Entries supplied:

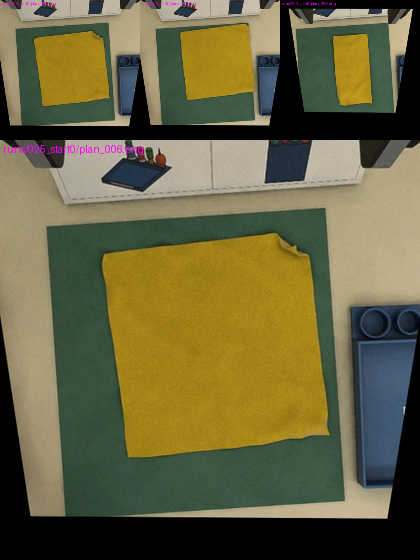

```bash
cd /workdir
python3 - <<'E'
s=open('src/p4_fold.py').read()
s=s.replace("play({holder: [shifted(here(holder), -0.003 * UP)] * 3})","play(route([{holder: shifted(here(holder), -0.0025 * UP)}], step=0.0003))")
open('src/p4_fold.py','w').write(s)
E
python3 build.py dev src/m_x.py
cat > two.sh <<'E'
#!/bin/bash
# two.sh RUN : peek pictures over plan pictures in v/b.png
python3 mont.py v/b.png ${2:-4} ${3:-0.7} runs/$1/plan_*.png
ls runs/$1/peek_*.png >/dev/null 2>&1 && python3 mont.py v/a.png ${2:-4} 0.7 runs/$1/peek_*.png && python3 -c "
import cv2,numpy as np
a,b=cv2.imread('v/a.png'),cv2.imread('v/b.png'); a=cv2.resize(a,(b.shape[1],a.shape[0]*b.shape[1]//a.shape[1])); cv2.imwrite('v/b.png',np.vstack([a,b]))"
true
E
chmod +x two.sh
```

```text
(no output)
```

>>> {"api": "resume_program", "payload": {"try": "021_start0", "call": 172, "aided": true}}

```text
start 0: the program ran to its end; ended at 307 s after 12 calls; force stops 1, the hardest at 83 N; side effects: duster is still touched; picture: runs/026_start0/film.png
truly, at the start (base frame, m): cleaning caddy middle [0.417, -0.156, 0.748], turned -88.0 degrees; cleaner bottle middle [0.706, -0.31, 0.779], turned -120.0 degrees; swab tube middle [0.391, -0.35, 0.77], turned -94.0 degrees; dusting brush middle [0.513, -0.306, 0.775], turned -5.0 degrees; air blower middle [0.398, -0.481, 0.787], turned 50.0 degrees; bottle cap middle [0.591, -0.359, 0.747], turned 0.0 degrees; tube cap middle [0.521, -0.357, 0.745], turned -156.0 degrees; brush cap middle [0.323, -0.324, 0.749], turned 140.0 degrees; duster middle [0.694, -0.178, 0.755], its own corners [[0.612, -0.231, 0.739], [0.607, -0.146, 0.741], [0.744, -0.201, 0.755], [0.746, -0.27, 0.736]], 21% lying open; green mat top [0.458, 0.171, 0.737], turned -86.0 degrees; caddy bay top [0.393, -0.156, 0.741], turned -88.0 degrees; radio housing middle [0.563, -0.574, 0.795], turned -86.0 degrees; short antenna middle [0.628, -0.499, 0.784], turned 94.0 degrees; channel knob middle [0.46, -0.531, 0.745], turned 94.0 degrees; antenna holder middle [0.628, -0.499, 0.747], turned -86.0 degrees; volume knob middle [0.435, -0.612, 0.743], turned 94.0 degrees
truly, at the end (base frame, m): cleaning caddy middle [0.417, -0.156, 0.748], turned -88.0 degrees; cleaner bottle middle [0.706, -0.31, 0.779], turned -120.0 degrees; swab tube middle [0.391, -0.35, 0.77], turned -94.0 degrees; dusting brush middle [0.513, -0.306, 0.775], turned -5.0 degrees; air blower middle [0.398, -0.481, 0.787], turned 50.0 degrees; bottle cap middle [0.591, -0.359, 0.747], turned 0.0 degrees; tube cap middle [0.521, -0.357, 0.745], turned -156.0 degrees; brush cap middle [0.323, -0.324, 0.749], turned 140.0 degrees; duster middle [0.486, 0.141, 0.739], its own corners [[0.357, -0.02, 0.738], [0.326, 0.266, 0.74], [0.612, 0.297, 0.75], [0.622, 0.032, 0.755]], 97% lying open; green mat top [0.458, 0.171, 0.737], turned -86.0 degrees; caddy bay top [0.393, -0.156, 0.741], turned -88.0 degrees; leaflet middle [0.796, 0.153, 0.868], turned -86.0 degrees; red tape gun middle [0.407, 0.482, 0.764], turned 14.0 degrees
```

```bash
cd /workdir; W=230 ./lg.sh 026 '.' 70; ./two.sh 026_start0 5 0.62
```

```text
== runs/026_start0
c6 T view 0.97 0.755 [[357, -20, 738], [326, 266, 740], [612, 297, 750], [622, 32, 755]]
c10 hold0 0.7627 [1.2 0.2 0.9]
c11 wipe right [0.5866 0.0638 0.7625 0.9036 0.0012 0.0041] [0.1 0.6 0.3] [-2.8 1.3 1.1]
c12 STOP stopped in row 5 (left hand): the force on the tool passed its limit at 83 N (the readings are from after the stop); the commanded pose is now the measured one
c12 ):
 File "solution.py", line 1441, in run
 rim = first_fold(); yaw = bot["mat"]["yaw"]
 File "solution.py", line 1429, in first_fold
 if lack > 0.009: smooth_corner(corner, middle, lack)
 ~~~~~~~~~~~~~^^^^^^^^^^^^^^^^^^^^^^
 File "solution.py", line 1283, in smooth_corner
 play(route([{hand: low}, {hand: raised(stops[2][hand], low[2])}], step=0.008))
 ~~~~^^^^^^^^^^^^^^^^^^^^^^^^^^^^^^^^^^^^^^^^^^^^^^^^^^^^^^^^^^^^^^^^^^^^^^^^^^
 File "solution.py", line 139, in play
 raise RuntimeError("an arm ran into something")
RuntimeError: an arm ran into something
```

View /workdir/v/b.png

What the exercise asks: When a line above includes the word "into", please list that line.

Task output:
 raise RuntimeError("an arm ran into something")
RuntimeError: an arm ran into something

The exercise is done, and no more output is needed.